Mario Alberto Carrera

marioalbertocarrera@gmail.com

Premio Nacional de Literatura 1999. Quetzal de Oro. Subdirector de la Academia Guatemalteca de la Lengua. Miembro correspondiente de la Real Academia Española. Profesor jubilado de la Facultad de Humanidades USAC y ex director de su Departamento de Letras. Ex director de la Casa de la Cultura de la USAC. Condecorado con la Orden de Isabel La Católica. Ex columnista de La Nación, El Gráfico, Siglo XXI y Crónica de la que fue miembro de su consejo editorial, primera época. Ex director del suplemento cultural de La Hora y de La Nación. Ex embajador de Guatemala en Italia, Grecia y Colombia. Ha publicado más de 25 libros en México, Colombia, Guatemala y Costa Rica.

post author

Mario Alberto Carrera
marioalbertocarrera@gmail.com

Hay soledad en nuestras almas. Así fue siempre. Por eso existe Dios. Por eso lo hemos inventado, para que en las tardes silenciosas –cuando el sol cae y todo parece que nos ahogará, cuando sentimos que somos más pequeños aún que la más ínfima arena del mar- hay una voz que nos diga sentenciosa: ¡eres! Y que insista: ¡serás!

Pero esa voz es una invención colectiva –una necesidad que todos sentimos– es un mito explicativo, un relato que hemos ido escribiendo entre todos y entre todas las culturas y que de fraguarlo y contarlo, una y mil veces, hemos acabado por creer. Y así creemos que Él no ha hecho, que Él nos cuida y vigila, que Él nos tiene montada y preparada una casa “en el más allá”, donde iremos a vivir sin morir jamás: el sueño más descomunal del hombre: resistirse a morir como cualquiera otro ser de la Tierra.

Pocos queremos o podemos o tenemos el valor de creer que un día, estando sólo el hombre sobre la faz del planeta –cercado por el gigante del miedo y la giganta de la soledad –porque el hombre siempre está solo– el ser humano creó la leyenda de Dios. Y tuvo la enorme capacidad de verlo ¡y lo vio!, y se sintió en el acto acompañado, solidario. Con un sentido sobre la Tierra. Trascendiendo y trascendente y sobre todo permaneciendo sin realmente morir. Allí está la clave de todo. Y se sintió bien con Él y Él fue una imagen, un icono y sobre todo grata imagen en el rincón más asombrado y más temeroso de su mente imaginativa, creadora de mitos –mitómano– de cuentos, de epopeyas, de teogonías y finalmente de novelas que, con y en cada época o tiempo, se olvidan o se desplazan por otras que responden mejor, mejor adaptadas narrativamente a cada Edad.

Se olvidan y siempre es mejor no recordar. El recuerdo duele o aterra. Y por ello es mejor aún no querer recordar. Se siente así mejor –o tal vez menos– la muerte, el desamor y la soledad. Es mejor olvidad cómo te he creado y tal vez sea mejor no recordar cómo te han destruido muchos mediante la ciencia. Pero no todo lo podemos negar, omitir, olvidar.

Lo que a veces sí quisiera es recordar cómo comencé a destruirte que es lo mismo que decir ¿cuándo y cómo comencé mi amistad con Zoroastro?
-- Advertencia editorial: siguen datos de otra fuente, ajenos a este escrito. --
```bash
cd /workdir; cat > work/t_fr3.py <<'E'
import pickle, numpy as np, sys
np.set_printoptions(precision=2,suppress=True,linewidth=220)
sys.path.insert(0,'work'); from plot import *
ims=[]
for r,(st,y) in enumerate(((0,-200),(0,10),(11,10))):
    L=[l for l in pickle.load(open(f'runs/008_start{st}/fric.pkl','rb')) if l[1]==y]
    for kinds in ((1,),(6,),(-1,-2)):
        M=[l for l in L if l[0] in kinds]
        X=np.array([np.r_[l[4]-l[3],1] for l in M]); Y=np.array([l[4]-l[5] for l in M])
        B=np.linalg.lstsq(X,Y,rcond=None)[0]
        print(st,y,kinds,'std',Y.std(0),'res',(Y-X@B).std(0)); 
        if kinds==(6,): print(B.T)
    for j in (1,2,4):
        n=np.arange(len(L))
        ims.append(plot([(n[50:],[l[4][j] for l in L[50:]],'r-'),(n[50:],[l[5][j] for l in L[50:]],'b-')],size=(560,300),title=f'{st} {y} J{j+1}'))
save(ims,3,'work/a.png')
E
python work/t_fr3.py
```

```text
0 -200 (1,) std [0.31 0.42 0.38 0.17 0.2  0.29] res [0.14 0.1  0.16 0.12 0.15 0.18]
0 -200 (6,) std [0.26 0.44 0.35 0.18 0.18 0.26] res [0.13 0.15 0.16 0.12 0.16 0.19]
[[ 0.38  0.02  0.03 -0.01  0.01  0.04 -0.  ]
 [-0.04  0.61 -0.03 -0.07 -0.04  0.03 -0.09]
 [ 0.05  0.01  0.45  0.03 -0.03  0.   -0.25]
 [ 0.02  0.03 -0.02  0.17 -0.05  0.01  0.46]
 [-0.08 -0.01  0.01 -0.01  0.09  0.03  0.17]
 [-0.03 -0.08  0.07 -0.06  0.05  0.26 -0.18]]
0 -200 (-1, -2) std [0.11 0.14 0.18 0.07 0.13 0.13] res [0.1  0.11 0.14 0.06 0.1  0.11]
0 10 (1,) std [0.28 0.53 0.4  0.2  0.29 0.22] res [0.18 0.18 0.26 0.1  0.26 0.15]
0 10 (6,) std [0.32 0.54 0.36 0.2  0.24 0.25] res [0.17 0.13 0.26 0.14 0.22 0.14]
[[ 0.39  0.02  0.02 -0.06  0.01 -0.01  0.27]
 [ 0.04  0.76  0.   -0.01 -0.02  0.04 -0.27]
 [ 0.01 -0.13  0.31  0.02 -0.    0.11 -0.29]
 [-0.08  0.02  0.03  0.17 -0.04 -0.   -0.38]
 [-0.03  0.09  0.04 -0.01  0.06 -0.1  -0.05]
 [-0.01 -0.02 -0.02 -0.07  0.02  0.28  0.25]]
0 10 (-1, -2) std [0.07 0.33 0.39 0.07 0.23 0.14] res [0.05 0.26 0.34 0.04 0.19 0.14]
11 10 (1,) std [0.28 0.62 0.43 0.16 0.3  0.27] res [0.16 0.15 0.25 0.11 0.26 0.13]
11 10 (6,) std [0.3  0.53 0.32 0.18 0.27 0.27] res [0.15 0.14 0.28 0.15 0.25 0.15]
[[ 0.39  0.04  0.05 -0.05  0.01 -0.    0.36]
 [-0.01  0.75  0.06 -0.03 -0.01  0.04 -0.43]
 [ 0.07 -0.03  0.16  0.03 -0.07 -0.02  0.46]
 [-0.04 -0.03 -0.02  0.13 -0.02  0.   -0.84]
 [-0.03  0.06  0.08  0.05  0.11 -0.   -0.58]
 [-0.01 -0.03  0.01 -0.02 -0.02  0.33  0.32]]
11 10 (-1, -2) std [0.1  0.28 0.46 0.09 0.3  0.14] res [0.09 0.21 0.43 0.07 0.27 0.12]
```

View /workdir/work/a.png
Otro dios, pero dios de la soledad en las montañas hiperbóreas y enhiestas, para iniciar el lento borrar y raspar de mi mente tu imperiosa y autoritaria figura –más temida que amada– pero asimismo icono compañero, escoltador, lazarillo gregario y apagador de sed –no cabe duda– reconfortante.
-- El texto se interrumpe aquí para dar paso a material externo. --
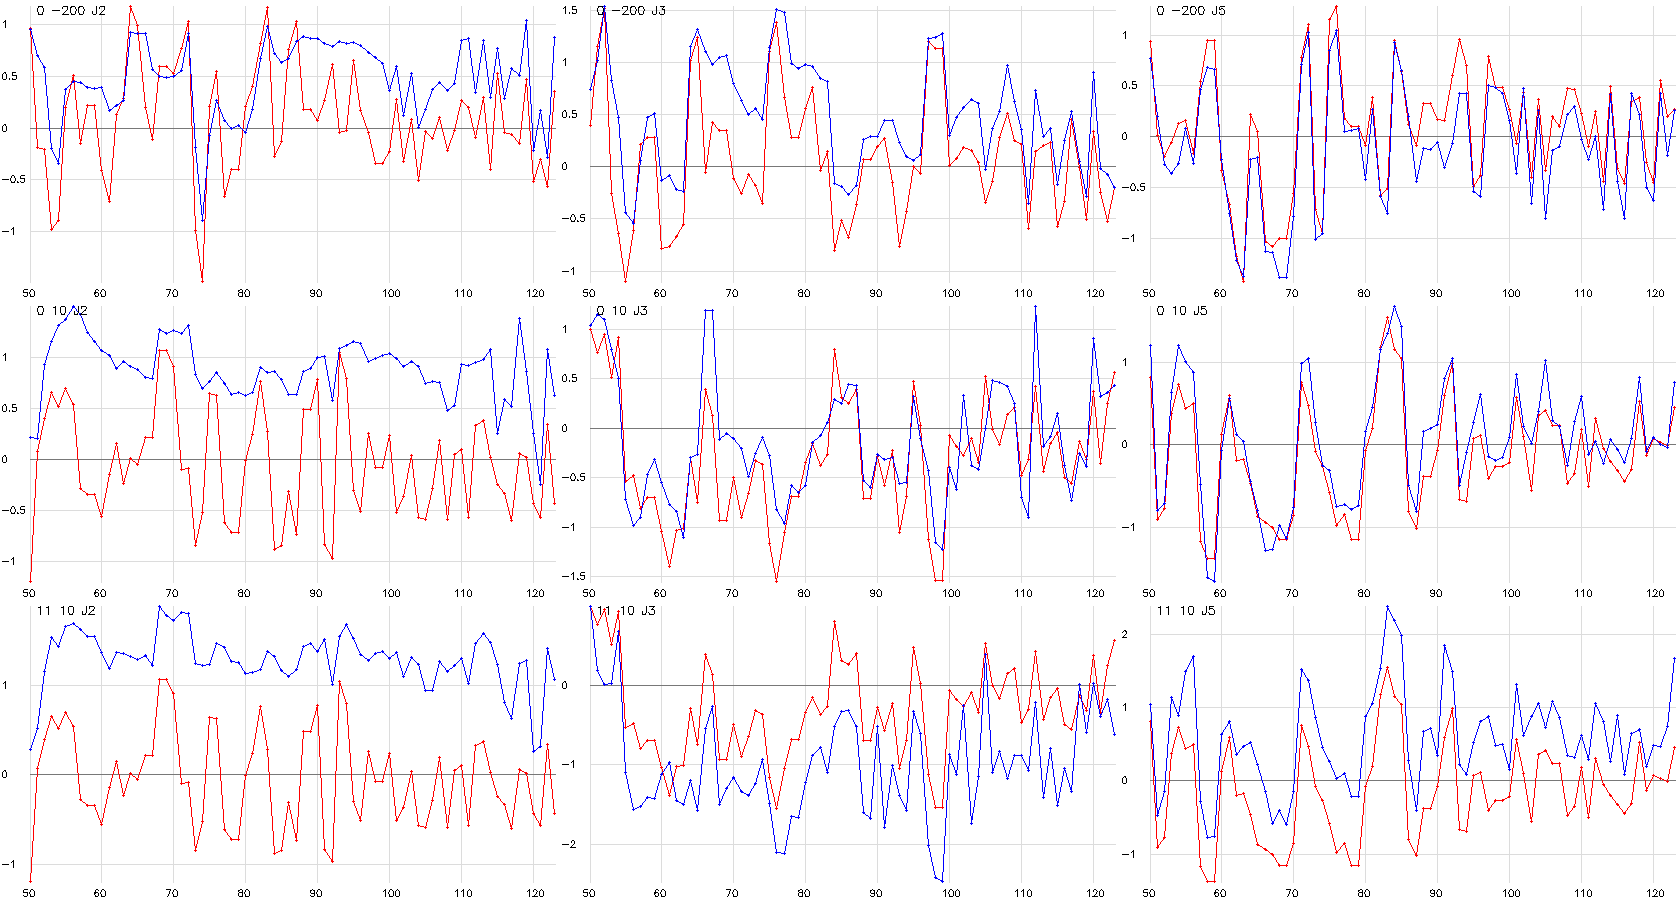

Borrado estás y estás presente. Borrada fue tu cara y bulto amenazante, pero permaneció indeleble, tu orden, tu implacable manera de mandar, tu mando amenazante ¡y tu cólera! Es curioso: te fuiste pero te has quedado dentro de mí congelado con tu dedo amenazador de general, con tu dedo acusador de Señor que toma cuentas. Ya no me das compañía. Sólo queda la ordenanza imperial de tu blanca barba y de tu único ojo en aquel triángulo que de pronto se yergue, y deslumbra en la noche en que acaso quisiera tener tu paternal compañía y sólo obtengo el acerbo ceño de tu jerarquía y de tus gestos imborrables.

Tan difícil, tan largo y prolijo fue destruirte como podría ser volver a crearte. Tan difícil es dejar de creer como volver a creer. Además, con la duda cartesiana se desvaneció la arcilla con que hice tu figura antes de soplar sobre ella. Después de aquel enredado proceso sólo queda Zoroastro, que baila y que reconoce a dos dioses pariguales: Apolo y Dionisos y sobre todo al segundo en su sangre roja y palpitante.